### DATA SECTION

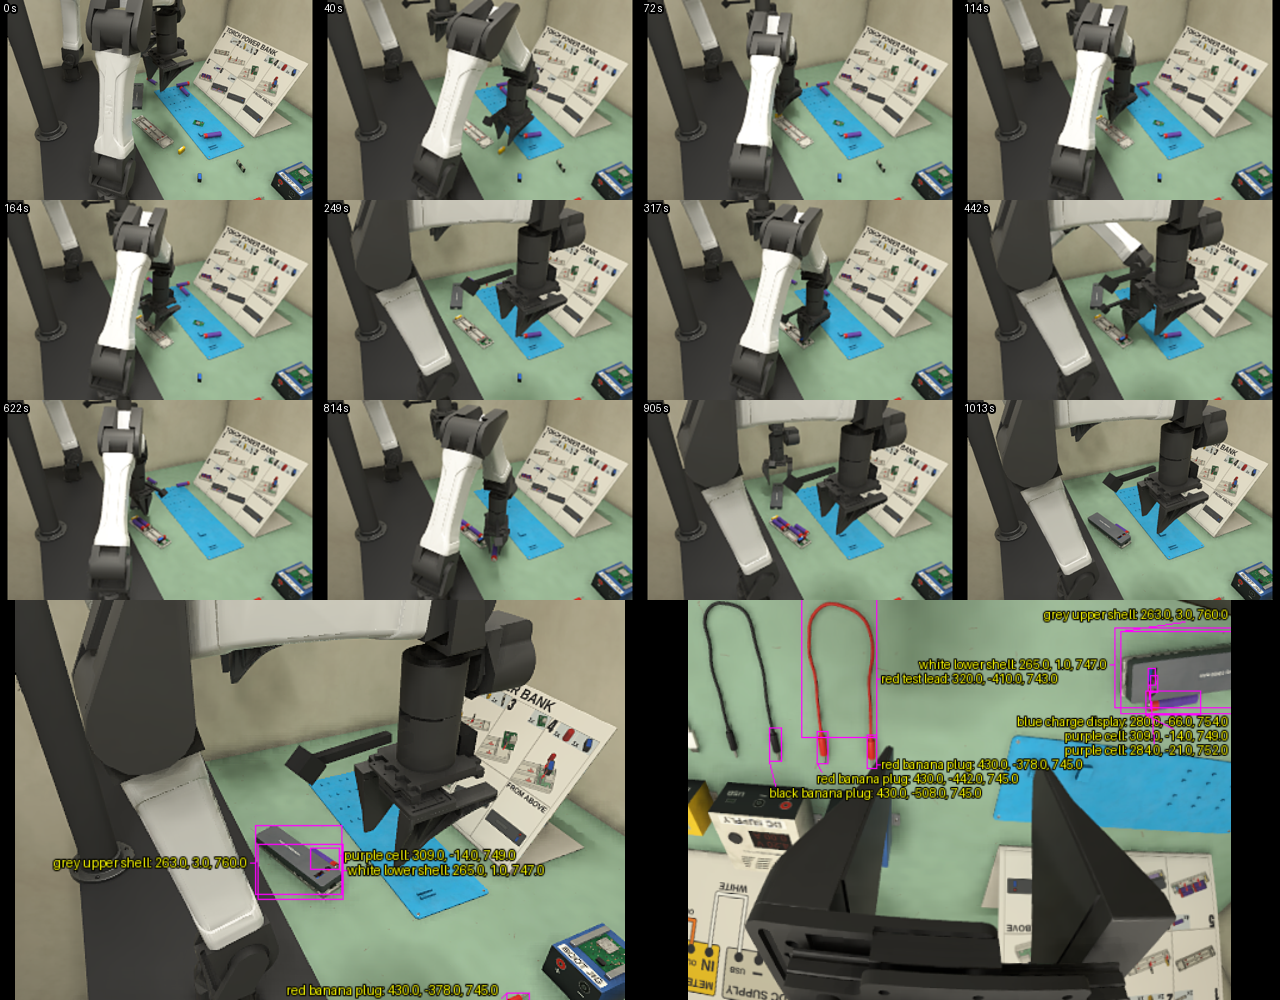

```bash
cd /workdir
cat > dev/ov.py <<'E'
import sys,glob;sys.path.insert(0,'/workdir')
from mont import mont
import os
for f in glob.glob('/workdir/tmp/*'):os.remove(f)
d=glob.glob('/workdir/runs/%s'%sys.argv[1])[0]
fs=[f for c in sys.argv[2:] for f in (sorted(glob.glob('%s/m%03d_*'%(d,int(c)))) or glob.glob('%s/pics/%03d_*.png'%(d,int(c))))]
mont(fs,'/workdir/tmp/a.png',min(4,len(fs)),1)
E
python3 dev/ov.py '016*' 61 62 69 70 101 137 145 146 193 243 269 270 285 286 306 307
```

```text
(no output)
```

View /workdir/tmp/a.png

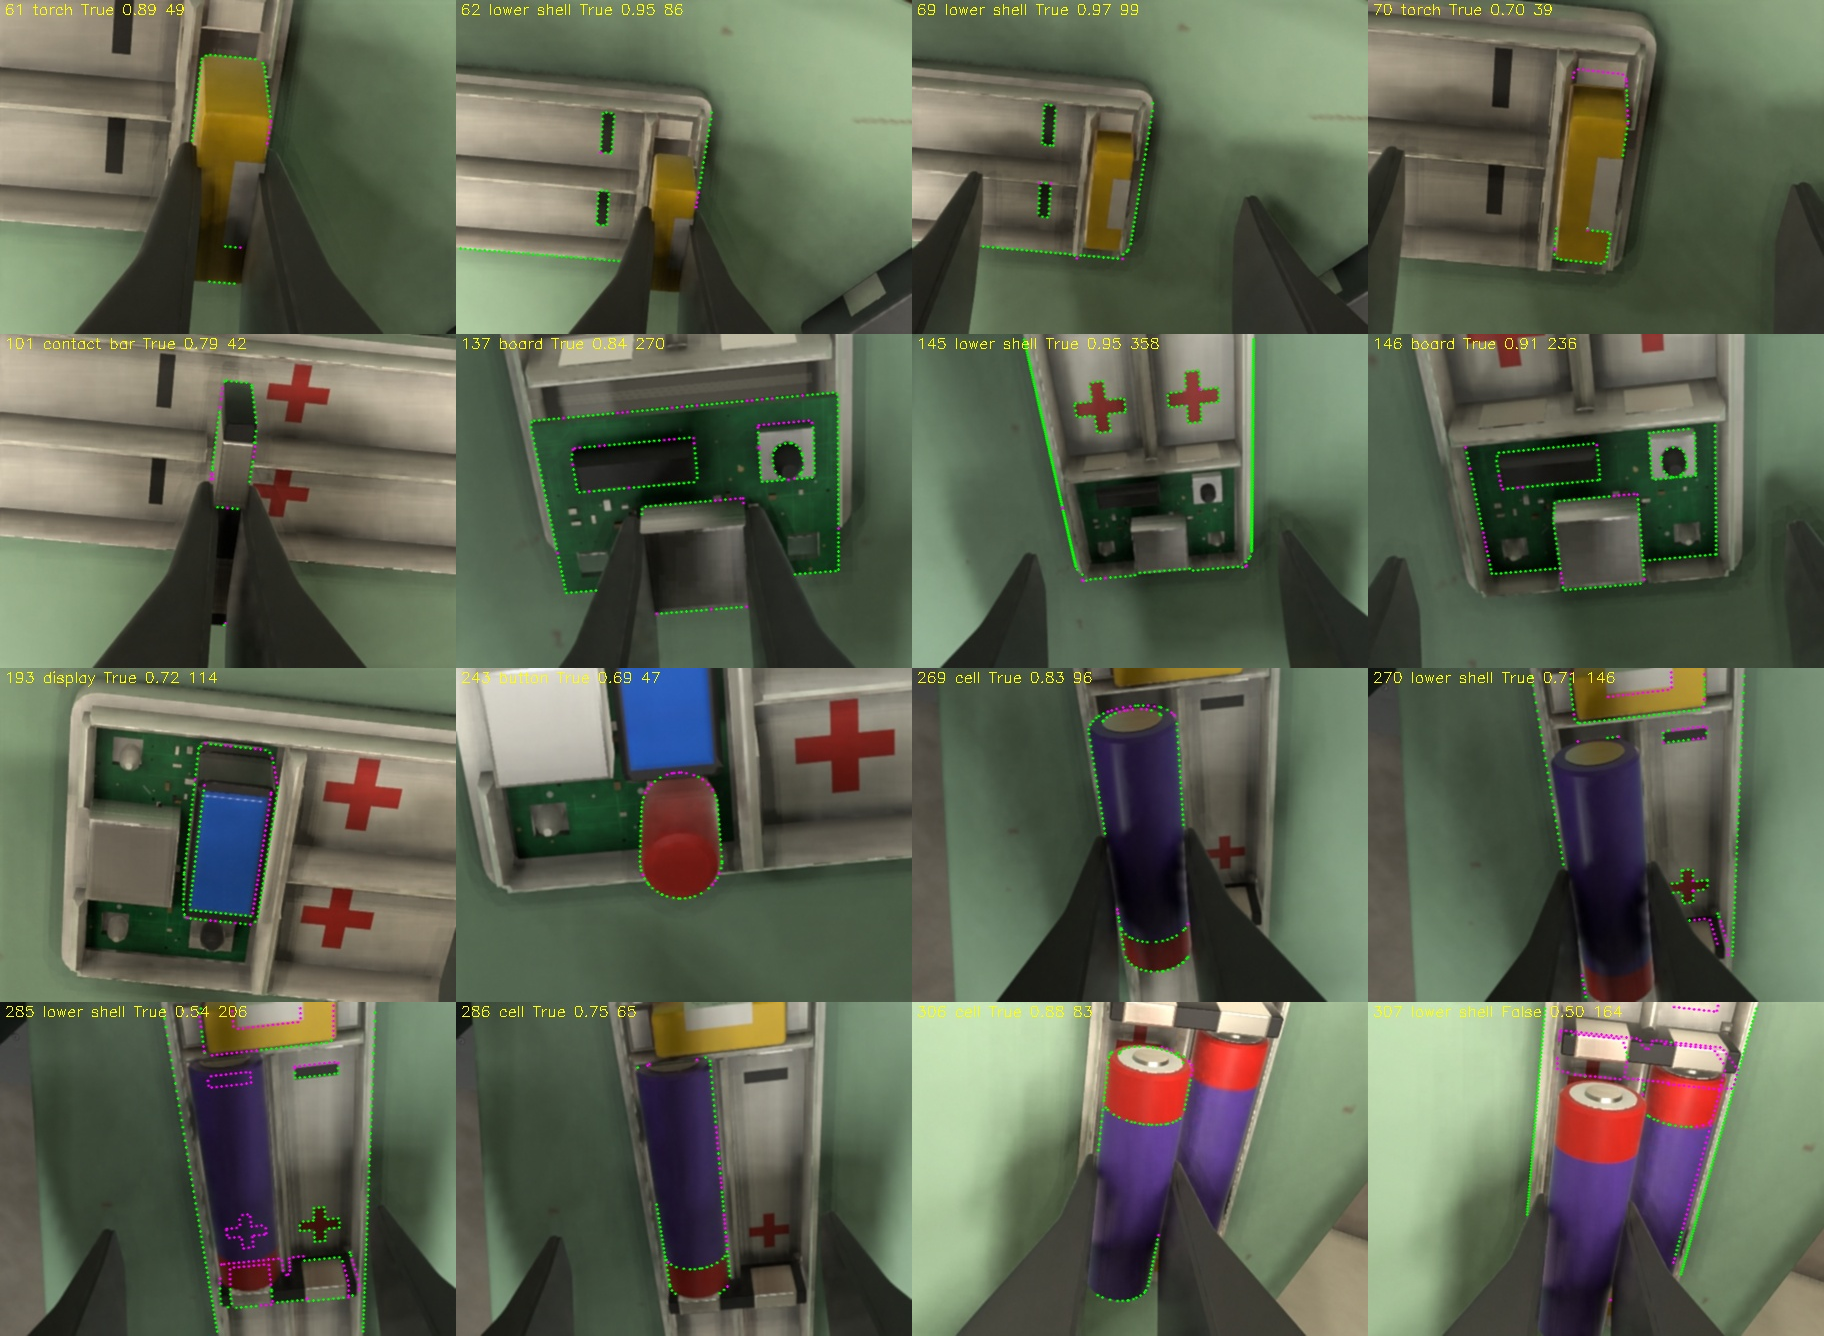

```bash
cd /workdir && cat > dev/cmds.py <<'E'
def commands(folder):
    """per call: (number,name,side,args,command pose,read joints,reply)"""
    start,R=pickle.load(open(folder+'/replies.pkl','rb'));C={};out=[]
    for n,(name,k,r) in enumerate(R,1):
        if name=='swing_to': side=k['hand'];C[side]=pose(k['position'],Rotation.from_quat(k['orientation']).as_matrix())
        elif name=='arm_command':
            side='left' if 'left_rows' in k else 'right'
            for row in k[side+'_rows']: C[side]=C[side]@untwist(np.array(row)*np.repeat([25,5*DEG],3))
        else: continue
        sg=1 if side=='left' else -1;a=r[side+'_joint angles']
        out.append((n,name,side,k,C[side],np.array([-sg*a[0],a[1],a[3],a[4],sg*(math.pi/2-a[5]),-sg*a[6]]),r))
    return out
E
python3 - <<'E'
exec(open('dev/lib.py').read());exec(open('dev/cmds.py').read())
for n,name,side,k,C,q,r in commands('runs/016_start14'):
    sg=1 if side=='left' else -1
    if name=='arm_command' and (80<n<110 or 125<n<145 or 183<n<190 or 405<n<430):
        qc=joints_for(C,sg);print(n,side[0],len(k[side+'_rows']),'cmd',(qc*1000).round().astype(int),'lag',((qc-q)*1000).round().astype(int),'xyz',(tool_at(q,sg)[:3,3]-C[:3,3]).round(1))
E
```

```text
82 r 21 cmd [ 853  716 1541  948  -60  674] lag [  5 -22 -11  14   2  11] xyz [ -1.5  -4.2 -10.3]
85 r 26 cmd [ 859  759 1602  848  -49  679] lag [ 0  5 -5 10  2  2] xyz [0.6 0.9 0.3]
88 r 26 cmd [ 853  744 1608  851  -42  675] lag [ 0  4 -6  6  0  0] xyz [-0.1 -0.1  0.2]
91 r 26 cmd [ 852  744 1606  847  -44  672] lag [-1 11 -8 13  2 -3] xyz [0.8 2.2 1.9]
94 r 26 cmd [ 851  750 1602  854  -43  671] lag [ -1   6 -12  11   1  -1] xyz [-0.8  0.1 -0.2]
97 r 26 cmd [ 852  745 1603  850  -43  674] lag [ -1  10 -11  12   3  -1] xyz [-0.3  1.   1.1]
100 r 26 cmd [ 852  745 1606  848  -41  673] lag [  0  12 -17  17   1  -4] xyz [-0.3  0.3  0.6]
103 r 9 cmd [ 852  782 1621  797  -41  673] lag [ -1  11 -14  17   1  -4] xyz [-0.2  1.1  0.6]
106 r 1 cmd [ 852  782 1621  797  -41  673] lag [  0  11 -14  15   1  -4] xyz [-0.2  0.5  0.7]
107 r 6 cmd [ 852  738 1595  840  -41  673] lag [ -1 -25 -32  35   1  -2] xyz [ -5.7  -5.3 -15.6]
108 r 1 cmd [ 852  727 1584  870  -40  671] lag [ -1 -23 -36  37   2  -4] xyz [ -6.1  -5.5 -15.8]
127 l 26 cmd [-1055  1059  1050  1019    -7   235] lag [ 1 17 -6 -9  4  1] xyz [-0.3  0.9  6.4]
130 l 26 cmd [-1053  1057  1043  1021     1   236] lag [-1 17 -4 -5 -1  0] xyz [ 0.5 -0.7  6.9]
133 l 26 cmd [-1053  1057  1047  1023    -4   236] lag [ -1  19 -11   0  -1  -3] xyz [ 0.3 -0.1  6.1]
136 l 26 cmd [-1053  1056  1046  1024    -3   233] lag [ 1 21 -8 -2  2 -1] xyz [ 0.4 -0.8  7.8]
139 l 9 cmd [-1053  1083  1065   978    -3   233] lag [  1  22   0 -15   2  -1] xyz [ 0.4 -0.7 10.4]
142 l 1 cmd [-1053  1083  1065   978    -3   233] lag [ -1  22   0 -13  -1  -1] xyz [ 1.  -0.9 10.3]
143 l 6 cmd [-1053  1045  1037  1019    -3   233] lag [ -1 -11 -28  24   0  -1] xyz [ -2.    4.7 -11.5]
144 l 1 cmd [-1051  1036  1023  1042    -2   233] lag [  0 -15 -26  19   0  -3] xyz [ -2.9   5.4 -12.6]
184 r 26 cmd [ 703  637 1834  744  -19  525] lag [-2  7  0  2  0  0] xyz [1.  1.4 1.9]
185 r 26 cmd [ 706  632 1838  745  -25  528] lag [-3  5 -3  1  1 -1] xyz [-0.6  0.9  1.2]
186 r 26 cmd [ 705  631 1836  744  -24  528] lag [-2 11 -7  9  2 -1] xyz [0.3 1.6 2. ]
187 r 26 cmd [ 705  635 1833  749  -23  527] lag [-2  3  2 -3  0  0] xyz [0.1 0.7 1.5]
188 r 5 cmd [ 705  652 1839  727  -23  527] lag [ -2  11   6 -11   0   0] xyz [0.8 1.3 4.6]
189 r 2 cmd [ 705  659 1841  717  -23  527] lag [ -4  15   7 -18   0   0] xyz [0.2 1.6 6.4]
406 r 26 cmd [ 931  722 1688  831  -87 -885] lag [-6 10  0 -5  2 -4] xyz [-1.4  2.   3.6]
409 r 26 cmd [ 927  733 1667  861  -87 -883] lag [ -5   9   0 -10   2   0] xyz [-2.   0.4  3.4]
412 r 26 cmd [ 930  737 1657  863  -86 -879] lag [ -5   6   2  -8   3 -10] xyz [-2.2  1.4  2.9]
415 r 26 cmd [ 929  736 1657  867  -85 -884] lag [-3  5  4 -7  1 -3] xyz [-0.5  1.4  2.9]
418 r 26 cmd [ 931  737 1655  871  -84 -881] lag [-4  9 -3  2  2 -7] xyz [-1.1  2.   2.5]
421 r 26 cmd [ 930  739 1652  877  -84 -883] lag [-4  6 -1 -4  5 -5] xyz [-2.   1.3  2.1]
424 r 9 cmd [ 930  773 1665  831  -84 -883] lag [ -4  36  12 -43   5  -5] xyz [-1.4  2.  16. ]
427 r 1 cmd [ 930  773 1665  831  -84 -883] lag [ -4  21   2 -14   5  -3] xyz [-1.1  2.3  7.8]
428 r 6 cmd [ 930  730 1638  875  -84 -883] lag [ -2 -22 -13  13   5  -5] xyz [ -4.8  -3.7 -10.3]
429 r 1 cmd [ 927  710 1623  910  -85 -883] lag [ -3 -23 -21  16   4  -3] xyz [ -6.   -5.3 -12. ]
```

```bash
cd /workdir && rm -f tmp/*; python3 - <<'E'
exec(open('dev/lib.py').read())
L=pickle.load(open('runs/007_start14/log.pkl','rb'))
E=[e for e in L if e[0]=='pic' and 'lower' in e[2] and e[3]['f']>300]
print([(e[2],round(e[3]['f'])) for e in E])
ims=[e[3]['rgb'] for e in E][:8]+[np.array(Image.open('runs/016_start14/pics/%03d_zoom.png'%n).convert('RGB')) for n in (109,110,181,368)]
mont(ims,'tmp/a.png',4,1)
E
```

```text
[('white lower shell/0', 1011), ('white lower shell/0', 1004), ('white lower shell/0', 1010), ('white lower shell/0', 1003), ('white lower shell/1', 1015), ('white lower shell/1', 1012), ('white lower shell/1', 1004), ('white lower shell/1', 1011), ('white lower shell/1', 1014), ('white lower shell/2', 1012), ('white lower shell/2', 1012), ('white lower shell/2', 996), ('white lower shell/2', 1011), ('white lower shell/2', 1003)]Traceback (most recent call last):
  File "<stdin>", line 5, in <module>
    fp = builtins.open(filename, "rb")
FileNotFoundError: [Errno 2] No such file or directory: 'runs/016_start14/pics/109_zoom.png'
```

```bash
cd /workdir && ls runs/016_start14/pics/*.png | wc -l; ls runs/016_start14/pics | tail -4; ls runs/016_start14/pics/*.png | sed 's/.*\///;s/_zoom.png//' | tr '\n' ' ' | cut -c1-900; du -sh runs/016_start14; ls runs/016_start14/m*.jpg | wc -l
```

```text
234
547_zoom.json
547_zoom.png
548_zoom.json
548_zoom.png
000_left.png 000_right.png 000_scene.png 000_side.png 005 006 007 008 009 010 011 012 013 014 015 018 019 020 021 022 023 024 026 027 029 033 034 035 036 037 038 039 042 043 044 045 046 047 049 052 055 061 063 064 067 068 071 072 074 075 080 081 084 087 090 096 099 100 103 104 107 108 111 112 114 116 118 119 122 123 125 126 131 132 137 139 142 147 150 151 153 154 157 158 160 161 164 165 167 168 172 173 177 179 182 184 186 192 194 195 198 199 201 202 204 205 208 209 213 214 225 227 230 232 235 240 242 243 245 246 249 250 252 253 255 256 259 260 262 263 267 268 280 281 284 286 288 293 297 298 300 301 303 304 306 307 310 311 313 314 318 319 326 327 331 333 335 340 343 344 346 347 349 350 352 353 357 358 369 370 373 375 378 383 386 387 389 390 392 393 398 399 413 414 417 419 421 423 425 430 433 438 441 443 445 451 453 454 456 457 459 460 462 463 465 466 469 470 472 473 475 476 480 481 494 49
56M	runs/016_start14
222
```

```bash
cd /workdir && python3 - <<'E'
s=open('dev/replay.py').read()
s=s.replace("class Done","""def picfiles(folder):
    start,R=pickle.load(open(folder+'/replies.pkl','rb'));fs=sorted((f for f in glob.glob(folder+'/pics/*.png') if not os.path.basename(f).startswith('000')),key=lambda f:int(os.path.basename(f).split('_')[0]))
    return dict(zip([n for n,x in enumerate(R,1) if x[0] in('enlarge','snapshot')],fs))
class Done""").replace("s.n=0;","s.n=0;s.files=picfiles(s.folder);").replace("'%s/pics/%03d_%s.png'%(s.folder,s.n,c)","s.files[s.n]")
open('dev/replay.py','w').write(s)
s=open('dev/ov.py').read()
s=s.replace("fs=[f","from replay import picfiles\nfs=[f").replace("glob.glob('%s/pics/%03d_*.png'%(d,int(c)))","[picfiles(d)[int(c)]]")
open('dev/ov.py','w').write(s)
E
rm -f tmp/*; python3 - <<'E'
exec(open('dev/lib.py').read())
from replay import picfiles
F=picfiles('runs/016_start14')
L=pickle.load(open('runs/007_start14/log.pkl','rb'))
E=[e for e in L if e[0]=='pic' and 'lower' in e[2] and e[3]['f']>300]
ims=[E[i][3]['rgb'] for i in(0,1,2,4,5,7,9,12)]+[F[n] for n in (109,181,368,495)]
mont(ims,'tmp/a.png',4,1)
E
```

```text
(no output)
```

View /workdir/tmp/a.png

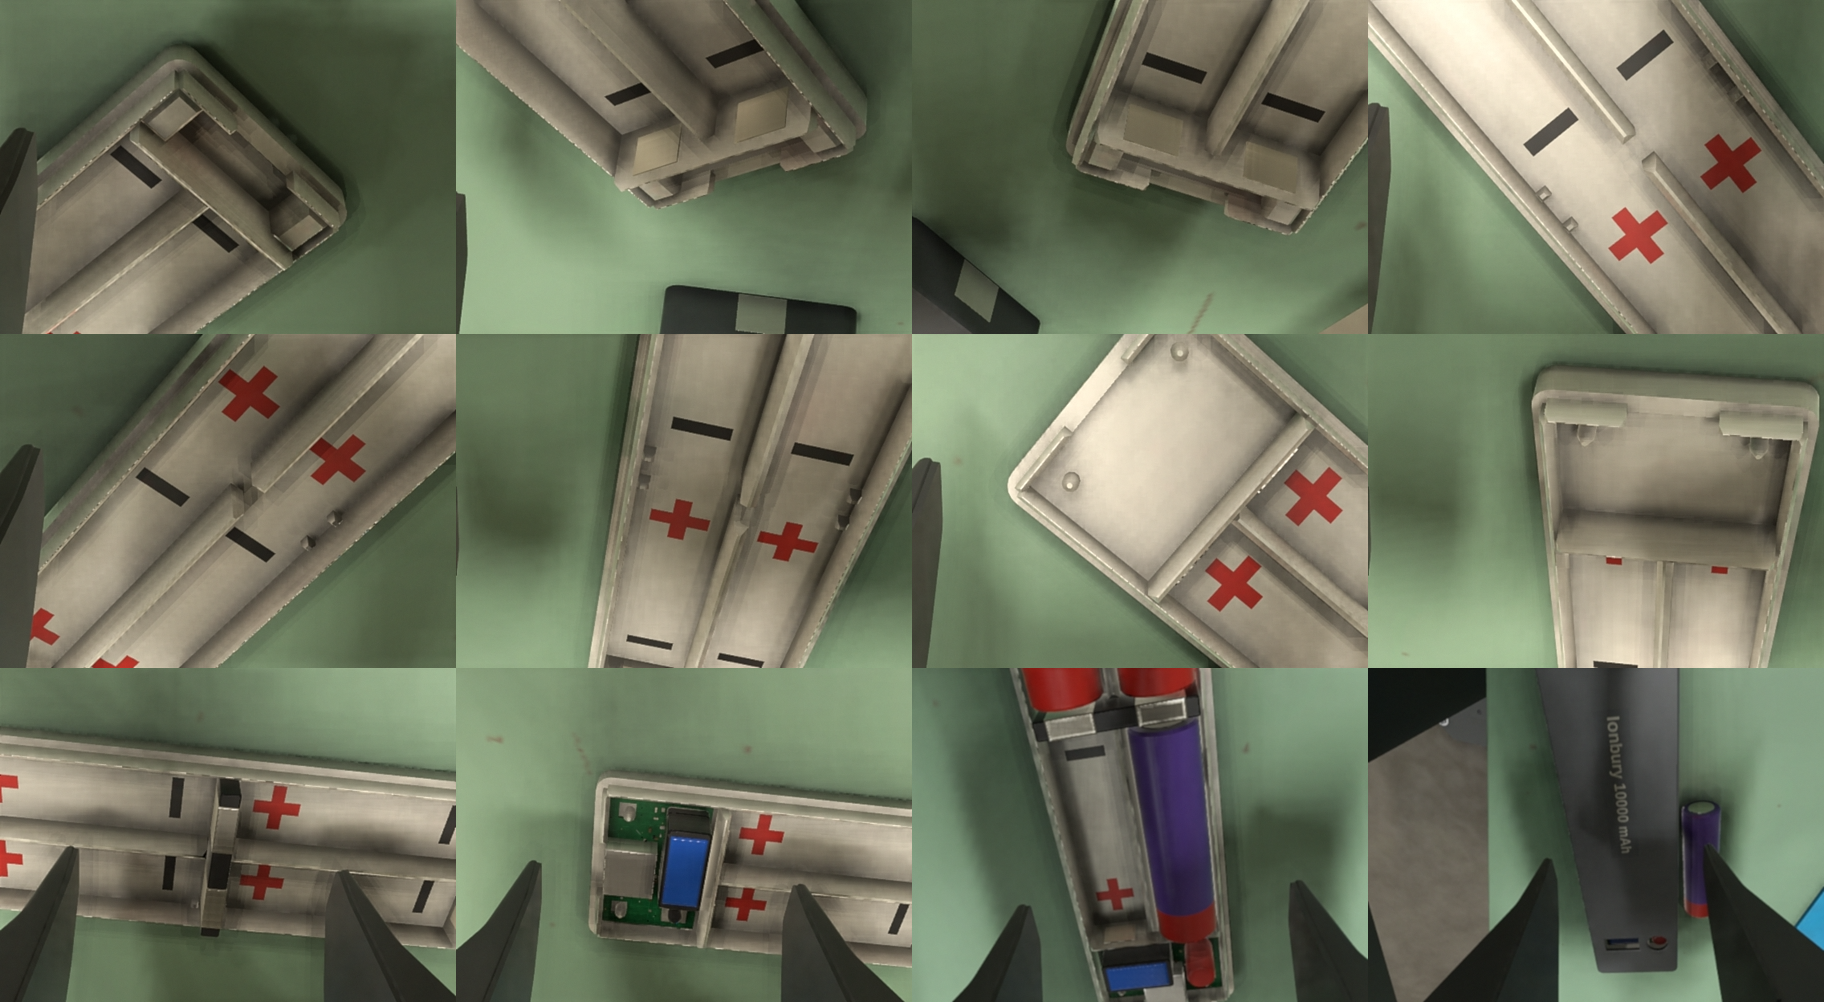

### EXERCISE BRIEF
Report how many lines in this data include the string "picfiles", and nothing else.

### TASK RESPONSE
5